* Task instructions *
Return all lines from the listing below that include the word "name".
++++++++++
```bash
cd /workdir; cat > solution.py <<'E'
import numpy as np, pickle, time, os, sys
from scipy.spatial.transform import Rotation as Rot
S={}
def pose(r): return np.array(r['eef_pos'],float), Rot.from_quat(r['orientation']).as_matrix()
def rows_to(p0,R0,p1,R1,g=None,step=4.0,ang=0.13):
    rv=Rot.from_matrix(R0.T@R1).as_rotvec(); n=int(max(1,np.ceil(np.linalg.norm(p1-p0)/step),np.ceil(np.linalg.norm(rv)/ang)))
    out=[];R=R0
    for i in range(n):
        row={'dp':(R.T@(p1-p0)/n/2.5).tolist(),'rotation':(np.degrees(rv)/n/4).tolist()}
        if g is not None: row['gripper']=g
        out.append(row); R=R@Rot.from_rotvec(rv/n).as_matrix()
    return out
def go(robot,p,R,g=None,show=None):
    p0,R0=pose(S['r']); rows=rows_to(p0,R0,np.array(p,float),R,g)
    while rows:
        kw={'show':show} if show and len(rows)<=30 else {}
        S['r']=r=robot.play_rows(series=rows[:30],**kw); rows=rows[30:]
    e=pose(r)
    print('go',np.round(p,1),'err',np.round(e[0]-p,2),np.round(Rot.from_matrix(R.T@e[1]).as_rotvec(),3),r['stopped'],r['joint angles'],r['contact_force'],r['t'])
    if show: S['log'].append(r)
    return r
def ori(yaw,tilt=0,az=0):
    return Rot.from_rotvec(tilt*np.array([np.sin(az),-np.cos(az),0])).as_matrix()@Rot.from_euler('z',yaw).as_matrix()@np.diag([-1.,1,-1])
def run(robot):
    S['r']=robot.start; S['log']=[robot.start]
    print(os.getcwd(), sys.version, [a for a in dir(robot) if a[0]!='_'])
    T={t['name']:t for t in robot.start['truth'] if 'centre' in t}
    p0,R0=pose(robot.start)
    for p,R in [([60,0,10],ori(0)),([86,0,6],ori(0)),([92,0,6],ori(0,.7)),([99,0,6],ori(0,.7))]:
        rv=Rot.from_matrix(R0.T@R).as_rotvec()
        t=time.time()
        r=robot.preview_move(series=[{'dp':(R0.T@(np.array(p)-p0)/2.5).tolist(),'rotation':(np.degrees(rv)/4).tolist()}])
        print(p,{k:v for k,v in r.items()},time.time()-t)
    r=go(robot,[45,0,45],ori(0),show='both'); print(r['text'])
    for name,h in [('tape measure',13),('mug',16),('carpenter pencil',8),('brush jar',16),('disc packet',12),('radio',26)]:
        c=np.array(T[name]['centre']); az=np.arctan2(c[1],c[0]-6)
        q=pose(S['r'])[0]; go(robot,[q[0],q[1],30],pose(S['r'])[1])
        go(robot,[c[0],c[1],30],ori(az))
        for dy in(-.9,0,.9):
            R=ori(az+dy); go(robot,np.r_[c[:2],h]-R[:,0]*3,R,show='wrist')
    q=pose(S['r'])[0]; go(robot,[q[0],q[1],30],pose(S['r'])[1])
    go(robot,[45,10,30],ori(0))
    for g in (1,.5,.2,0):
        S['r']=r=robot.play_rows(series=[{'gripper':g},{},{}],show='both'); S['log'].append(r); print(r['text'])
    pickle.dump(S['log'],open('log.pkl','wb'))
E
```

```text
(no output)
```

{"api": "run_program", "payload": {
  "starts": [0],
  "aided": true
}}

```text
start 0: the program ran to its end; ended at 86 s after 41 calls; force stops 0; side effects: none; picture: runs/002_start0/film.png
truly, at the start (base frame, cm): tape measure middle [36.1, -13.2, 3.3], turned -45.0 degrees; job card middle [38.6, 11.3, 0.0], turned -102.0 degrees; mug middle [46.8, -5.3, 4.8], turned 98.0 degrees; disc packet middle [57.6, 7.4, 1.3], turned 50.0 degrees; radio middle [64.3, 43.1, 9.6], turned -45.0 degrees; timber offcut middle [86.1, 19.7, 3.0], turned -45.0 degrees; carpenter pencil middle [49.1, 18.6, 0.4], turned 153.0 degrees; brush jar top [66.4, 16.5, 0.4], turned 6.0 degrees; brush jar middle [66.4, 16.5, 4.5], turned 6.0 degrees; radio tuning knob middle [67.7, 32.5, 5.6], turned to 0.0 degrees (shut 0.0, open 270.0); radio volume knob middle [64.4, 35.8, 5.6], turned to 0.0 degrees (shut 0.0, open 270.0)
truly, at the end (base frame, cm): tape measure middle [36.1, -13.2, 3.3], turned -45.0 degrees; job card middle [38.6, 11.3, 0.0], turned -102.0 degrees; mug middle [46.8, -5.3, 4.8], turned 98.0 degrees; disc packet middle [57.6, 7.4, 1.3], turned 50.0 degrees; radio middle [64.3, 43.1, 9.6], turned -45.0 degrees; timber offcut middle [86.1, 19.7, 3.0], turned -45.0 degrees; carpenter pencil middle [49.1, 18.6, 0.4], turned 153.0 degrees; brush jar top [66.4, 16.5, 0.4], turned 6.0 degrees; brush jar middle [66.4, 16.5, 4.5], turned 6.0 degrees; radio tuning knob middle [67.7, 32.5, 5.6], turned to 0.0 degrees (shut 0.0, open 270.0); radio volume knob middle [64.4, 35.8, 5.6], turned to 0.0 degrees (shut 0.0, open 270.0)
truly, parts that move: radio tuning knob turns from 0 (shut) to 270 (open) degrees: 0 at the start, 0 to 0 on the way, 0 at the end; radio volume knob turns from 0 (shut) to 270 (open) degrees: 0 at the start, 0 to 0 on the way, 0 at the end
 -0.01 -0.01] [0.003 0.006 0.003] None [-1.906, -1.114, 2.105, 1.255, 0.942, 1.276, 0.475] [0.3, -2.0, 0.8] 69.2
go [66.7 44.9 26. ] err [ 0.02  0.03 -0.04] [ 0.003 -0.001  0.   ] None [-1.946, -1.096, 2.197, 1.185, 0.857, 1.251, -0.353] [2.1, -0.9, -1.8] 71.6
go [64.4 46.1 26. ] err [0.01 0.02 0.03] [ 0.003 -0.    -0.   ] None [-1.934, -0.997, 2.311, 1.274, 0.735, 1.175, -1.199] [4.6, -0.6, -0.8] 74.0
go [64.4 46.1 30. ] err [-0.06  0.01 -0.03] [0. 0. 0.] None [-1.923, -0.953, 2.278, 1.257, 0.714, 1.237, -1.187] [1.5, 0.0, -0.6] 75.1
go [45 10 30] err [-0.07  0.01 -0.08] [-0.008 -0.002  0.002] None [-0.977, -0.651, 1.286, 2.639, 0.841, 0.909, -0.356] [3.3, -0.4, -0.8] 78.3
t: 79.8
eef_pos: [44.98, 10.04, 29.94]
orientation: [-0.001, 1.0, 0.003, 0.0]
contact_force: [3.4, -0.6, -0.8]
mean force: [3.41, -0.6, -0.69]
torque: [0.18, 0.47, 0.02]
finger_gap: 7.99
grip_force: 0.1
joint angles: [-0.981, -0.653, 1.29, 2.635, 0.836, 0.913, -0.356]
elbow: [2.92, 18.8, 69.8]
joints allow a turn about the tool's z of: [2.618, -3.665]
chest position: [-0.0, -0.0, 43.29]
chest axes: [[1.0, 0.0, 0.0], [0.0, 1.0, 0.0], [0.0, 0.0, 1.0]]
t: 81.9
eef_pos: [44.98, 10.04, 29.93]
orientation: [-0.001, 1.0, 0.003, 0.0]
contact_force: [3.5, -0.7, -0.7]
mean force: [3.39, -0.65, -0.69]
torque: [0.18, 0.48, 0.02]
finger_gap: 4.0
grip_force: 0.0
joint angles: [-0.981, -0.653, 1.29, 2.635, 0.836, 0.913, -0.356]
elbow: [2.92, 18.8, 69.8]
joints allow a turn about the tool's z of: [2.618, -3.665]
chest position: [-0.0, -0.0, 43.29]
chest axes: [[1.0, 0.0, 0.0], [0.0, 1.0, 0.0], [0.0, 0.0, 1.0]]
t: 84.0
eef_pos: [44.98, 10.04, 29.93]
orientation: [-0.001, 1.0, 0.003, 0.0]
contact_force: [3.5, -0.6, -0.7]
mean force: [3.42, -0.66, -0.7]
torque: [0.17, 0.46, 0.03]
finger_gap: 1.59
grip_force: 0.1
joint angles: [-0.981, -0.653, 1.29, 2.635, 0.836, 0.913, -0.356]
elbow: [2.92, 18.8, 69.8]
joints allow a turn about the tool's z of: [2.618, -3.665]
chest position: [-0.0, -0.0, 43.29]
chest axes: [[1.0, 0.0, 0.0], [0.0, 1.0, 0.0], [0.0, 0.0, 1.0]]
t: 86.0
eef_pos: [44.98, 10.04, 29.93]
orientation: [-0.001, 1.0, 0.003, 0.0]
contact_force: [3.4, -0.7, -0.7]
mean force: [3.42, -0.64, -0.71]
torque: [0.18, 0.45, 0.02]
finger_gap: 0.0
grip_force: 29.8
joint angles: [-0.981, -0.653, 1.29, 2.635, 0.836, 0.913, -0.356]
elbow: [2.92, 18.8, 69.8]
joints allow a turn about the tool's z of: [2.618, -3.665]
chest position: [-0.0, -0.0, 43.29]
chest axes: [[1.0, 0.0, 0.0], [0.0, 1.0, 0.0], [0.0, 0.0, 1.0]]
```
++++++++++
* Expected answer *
    T={t['name']:t for t in robot.start['truth'] if 'centre' in t}
    for name,h in [('tape measure',13),('mug',16),('carpenter pencil',8),('brush jar',16),('disc packet',12),('radio',26)]:
        c=np.array(T[name]['centre']); az=np.arctan2(c[1],c[0]-6)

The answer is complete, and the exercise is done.